UCI graduate Aimee Bender was next, and although I am a fan of her 1999 collection of short stories The Girl in the Flammable Skirt, it had been a while. The reasons why I—and why most everyone who enjoys solid storytelling—admire Bender came flowing back a few sentences into her short story (didn’t catch the name) about an older woman, her son, and the symmetry that flowed between the two—symmetry in the woman’s life (stops sleeping at 40, predicts she’ll die at 80) as passed on to the symmetry in her son’s face (too perfect, and no one will trust him because of it).

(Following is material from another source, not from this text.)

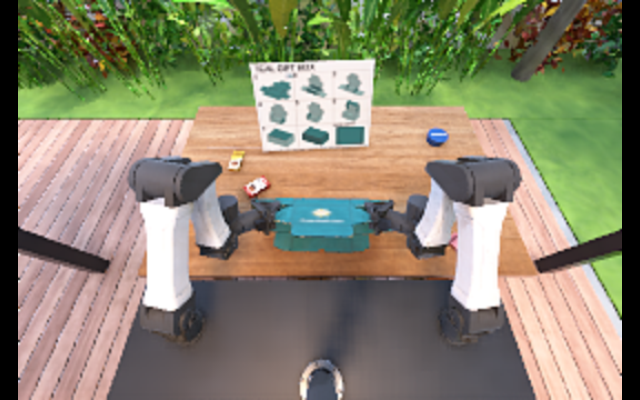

Bender has always succeeded with her playful (and thrilling, and enchanting) takes on the ordinary triviality and strange neuroses of life and this story was no different, folding societal myths (that we can figure out and control our life path; that a symmetrical face is ideal, and thus beautiful, and thus can only hurt other people) into a complex and wholly entertaining story about, yes, love. Sadly, the night couldn’t quite end on a happy note: onetime local poet and singer Derrick Brown (since relocated to Nashville) was also scheduled on the bill, but (as I learned after the show) had fallen gravely ill Sunday morning and was in the ICU. Brown is much-loved by both the poetry and music community here, and we all wish for his speedy recovery.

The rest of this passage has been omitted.